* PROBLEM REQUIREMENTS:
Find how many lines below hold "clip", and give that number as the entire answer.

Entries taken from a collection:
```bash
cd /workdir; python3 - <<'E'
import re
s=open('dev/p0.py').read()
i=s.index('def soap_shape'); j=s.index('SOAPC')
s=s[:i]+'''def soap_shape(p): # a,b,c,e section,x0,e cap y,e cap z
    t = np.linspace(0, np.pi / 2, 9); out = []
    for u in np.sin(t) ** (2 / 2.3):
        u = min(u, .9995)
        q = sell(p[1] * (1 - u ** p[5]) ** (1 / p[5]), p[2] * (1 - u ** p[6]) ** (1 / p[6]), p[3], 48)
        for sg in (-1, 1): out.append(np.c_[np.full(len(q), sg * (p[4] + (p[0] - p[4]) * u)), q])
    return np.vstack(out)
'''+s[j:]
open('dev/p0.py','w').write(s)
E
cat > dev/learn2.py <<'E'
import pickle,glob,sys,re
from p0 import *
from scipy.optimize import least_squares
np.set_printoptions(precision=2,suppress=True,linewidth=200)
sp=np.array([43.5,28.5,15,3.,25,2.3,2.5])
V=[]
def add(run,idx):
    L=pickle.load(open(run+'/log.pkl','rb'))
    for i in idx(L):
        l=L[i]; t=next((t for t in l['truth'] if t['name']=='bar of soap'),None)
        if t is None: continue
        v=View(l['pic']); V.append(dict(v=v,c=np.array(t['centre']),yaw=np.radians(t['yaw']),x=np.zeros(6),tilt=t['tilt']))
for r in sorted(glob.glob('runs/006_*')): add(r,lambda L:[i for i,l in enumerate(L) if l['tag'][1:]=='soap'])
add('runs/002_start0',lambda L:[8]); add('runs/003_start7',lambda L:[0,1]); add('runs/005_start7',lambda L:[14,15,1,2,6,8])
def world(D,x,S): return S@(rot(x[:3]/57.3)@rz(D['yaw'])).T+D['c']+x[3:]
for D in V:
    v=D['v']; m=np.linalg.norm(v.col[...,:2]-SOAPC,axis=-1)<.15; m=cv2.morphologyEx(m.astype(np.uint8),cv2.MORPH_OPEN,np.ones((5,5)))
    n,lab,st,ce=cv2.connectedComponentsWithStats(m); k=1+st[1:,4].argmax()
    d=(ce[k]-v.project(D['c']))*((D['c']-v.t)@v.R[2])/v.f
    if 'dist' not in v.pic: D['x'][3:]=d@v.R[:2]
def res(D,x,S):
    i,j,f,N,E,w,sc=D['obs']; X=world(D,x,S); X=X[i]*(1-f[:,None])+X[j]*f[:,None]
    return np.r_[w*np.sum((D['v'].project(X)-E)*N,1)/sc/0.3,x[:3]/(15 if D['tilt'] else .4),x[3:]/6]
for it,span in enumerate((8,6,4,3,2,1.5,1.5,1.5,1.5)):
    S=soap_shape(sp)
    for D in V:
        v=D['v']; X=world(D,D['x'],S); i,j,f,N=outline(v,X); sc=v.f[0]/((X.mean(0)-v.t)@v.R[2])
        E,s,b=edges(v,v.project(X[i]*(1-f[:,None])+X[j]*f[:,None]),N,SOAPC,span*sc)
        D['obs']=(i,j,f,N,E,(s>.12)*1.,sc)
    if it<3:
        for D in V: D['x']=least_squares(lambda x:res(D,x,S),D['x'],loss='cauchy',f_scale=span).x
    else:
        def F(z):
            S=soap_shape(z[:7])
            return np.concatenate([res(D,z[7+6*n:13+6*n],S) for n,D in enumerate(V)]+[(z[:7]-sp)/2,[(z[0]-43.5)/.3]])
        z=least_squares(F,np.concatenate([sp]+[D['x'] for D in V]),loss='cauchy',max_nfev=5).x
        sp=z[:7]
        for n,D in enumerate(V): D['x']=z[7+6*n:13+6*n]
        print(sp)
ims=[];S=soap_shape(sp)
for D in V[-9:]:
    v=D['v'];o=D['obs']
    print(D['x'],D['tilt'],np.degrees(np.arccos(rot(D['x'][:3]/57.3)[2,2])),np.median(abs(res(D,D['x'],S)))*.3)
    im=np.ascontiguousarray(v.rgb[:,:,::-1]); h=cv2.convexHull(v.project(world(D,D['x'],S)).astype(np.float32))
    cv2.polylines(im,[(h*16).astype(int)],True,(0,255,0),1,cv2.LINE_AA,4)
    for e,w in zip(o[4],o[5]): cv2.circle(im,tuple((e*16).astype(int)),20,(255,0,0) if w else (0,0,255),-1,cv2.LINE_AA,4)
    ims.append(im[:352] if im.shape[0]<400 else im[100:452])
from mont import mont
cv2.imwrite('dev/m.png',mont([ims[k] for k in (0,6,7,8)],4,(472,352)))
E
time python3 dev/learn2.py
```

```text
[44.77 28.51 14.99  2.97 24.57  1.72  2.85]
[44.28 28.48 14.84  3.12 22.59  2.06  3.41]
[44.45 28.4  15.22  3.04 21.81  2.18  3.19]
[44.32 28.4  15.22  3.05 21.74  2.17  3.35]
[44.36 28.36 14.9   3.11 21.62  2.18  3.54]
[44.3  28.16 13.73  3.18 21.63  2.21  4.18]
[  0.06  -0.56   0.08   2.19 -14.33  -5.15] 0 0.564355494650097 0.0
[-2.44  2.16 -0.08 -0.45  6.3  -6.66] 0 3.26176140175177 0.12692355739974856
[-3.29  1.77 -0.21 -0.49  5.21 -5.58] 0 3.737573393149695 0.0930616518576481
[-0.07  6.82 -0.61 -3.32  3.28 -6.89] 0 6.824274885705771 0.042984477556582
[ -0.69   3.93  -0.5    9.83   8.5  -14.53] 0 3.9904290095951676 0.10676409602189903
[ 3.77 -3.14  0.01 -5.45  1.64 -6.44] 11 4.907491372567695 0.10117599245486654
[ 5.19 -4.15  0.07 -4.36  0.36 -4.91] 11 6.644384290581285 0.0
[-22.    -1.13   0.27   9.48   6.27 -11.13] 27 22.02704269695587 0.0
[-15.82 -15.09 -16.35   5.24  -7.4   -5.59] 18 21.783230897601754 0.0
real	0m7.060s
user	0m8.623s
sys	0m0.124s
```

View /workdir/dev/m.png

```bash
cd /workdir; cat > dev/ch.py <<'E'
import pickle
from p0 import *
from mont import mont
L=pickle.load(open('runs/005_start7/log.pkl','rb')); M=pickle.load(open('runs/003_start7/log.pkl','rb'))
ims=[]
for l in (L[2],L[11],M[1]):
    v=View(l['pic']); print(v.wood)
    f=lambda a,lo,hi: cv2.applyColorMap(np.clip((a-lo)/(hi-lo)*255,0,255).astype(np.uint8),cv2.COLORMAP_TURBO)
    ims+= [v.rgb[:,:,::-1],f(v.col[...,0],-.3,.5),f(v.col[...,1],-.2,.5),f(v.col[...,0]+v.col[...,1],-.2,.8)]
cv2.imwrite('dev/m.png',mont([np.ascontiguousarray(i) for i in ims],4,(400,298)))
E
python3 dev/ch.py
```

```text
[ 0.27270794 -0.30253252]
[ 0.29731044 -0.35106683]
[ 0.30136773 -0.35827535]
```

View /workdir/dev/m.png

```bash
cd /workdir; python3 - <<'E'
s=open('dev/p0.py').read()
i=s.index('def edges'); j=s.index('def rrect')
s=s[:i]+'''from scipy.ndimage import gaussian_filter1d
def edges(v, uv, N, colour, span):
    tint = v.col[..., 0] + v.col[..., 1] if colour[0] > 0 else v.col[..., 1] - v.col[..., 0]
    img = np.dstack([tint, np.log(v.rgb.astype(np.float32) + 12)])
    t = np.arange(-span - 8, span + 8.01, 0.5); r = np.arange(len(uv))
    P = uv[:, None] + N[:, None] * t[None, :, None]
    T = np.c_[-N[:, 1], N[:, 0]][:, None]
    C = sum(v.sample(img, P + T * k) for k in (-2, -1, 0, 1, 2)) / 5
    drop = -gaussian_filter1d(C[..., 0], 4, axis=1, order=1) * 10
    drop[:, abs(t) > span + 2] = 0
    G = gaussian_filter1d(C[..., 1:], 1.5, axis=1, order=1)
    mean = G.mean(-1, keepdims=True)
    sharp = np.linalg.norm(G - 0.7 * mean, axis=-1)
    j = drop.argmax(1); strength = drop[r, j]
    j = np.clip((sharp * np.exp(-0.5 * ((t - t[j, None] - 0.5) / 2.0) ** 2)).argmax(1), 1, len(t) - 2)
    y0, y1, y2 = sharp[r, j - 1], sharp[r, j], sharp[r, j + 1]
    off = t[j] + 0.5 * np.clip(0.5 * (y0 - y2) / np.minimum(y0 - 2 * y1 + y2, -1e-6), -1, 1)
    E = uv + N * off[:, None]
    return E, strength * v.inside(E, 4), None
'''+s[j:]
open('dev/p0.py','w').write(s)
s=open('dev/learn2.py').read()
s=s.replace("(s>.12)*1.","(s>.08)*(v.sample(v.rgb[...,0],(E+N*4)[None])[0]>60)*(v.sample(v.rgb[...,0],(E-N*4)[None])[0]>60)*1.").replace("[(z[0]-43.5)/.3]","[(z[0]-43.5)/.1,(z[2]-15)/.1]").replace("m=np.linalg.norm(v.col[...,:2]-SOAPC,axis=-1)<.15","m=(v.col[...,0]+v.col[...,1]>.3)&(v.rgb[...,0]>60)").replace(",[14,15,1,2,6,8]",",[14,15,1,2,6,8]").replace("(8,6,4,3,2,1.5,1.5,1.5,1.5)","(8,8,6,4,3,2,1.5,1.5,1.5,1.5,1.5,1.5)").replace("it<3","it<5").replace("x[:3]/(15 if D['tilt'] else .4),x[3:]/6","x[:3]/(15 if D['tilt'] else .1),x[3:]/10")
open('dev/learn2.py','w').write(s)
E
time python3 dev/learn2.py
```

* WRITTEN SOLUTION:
3